Yury Sinyayev, the marketing director of the KONTI Group, the main developer of New Moscow Ring, said a lack of uniform guidelines and norms of high-rise construction have forced developers to resort to a trial-and-error system, and many try to work out separate parameters for individual projects. The new skyscrapers, he said, have also been known to put a heavy burden on the local infrastructure in the form of clogged access roads and inadequate parking spaces where they are located. “The project does not appear to have been thoroughly thought out,” said Sinyayev. “The biggest threat has been a lack of proper documentation of the city’s underground communication network.”

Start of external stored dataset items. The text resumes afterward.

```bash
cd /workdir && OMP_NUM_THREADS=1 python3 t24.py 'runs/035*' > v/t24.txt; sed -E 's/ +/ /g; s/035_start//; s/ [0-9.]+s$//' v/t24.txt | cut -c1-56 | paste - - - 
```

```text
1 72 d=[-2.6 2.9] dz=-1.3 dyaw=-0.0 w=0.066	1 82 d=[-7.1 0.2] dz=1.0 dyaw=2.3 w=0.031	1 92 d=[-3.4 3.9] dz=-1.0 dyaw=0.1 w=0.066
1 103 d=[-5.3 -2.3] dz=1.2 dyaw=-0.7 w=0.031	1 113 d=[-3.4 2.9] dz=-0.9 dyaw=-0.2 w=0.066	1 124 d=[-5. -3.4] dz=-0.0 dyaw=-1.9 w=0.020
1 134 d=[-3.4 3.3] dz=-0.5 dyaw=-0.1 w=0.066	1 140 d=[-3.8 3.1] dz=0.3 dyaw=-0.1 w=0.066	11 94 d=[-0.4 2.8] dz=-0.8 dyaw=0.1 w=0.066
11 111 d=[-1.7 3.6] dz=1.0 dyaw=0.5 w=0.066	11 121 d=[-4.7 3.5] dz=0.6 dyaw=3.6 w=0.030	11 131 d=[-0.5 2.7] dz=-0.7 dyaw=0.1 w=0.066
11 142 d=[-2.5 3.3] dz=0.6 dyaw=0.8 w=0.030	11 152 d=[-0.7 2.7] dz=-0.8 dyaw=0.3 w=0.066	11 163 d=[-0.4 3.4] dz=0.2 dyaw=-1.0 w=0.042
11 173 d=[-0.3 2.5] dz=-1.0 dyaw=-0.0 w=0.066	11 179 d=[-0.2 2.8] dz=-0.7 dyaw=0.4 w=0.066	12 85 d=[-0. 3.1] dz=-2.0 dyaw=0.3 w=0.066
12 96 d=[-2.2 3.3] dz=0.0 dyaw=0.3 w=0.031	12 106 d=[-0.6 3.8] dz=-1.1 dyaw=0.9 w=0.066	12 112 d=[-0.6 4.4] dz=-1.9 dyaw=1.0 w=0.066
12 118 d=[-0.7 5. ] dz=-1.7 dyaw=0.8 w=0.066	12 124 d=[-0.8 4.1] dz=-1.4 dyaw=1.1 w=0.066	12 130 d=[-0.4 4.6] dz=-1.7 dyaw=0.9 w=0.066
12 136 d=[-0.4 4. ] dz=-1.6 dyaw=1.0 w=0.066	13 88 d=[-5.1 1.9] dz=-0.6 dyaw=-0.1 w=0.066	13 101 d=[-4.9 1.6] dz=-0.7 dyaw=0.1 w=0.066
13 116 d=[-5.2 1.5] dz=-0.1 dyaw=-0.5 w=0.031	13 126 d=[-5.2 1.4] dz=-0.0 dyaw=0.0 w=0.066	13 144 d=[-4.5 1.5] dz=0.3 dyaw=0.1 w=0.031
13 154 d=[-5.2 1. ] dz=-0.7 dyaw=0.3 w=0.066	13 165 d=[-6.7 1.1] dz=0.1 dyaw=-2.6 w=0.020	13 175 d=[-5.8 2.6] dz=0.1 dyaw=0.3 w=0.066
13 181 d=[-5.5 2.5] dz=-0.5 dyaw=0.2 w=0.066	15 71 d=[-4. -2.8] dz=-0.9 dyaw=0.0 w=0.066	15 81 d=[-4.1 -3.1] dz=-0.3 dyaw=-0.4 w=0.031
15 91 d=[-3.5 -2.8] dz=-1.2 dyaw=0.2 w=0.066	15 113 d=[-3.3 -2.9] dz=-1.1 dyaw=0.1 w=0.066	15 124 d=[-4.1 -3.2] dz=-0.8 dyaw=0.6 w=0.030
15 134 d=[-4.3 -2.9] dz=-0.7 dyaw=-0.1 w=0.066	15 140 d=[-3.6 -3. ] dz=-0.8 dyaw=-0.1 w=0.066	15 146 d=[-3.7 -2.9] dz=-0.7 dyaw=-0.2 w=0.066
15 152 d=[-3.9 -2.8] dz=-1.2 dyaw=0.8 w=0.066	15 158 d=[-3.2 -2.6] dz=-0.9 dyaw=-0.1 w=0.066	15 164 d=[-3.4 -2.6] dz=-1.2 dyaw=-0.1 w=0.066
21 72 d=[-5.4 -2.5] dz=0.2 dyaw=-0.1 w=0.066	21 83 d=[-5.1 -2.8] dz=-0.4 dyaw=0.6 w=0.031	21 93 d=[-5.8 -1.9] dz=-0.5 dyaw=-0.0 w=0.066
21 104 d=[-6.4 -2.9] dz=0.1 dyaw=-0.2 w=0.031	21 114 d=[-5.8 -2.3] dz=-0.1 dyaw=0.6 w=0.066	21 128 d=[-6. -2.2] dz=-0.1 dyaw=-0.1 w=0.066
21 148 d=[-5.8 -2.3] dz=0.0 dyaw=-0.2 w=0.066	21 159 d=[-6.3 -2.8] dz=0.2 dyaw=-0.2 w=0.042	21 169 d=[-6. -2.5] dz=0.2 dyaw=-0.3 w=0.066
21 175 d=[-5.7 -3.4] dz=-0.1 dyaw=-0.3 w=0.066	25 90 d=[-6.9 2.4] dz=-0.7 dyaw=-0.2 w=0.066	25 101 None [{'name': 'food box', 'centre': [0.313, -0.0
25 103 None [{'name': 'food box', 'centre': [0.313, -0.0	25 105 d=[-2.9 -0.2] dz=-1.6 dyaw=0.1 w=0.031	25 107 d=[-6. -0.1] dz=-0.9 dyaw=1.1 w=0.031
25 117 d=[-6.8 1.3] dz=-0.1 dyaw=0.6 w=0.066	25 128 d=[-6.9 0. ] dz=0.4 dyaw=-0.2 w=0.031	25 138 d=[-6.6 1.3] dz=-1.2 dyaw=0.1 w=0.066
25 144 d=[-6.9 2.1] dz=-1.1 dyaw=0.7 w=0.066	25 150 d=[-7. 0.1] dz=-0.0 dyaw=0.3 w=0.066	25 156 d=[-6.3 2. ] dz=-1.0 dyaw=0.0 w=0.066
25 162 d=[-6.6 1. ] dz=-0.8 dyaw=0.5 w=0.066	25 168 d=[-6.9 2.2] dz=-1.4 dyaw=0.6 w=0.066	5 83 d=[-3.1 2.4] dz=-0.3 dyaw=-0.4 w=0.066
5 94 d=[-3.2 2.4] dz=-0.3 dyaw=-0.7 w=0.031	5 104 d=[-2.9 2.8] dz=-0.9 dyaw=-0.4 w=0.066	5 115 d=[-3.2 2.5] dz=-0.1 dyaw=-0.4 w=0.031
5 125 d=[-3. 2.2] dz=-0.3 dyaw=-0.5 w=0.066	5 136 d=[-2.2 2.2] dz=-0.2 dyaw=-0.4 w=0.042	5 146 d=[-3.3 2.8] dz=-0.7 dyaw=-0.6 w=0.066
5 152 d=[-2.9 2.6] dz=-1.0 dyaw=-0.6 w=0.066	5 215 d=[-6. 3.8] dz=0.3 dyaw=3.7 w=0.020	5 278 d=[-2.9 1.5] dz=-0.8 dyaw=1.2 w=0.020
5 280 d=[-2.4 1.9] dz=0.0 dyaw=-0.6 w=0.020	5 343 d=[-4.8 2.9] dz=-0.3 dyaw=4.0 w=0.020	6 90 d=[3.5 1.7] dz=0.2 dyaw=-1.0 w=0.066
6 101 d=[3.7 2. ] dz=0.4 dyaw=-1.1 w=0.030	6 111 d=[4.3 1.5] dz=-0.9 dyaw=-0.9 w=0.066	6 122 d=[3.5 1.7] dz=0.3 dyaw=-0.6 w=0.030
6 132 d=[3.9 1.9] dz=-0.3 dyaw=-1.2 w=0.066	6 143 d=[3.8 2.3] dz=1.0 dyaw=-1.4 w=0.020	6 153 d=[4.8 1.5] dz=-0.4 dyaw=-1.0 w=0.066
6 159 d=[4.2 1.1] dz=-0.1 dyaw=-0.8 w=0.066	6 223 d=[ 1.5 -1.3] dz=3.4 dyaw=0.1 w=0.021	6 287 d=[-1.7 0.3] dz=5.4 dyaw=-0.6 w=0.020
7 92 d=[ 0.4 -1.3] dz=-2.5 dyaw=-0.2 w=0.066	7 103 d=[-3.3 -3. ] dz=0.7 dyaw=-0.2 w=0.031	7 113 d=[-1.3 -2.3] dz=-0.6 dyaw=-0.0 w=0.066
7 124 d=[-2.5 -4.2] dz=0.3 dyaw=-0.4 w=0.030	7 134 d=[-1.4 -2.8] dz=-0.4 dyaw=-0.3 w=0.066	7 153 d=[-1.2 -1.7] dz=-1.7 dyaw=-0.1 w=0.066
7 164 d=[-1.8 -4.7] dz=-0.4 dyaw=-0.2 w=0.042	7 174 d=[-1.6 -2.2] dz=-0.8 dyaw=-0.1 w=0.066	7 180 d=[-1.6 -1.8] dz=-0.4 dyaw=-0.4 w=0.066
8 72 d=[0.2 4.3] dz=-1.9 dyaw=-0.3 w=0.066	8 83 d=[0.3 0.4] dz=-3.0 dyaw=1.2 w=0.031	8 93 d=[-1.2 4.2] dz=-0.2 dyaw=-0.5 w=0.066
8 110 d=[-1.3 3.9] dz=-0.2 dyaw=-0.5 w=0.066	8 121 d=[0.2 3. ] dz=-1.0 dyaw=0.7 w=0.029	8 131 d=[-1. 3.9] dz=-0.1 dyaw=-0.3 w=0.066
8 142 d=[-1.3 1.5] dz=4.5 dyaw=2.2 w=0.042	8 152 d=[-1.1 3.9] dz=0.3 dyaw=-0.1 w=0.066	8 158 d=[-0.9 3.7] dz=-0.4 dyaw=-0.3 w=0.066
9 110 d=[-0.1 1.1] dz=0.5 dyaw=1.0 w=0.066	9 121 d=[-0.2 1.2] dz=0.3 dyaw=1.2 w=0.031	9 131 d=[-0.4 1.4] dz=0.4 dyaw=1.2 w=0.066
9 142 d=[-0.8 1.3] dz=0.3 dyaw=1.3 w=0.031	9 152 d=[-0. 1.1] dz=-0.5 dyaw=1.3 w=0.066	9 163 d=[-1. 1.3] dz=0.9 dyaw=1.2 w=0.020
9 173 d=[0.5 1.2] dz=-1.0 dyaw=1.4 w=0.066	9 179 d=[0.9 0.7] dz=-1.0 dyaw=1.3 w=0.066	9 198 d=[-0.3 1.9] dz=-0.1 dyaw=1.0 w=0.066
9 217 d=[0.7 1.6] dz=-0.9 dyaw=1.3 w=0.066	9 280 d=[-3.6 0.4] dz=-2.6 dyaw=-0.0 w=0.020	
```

Moscow’s preservation activists have also kicked against most of the items that make up the controversial 15-year-long development plan for the city, saying that it is destroying historic buildings to make way for the cravings of modern cities. In July bulldozers knocked down the 19th-century Moscow Alekseyev Mansion, which was located in a special conservation zone in southern Moscow, to make room for an eight-storey hotel. The building had been one of the last remaining examples of the so-called “Moscow Empire Style” of architecture that belonged to generations of Russian merchants. The Public Chamber protested against the demolition, criticizing the city in a statement for its development plans, saying it would “kill off the remains of genuine old Moscow.” It also called for the mansion to be rebuilt.

The controversy over the Alekseyev Mansion—and fears of future demolitions—follow the destruction of several historical buildings in Moscow’s Kadashi District to make way for a large residential complex. Natalya Samover, an Arkhnadzor activist, said historic buildings are the flesh of the city. If the authorities continue to rid the city of historic buildings, Moscow will lose its unique architectural character, she said. “What is happening is an organized assault on the historical aspects of Moscow,” Samover said. “In the near future, are we going to live in the real Moscow or a cluttered expanse called Moscow?”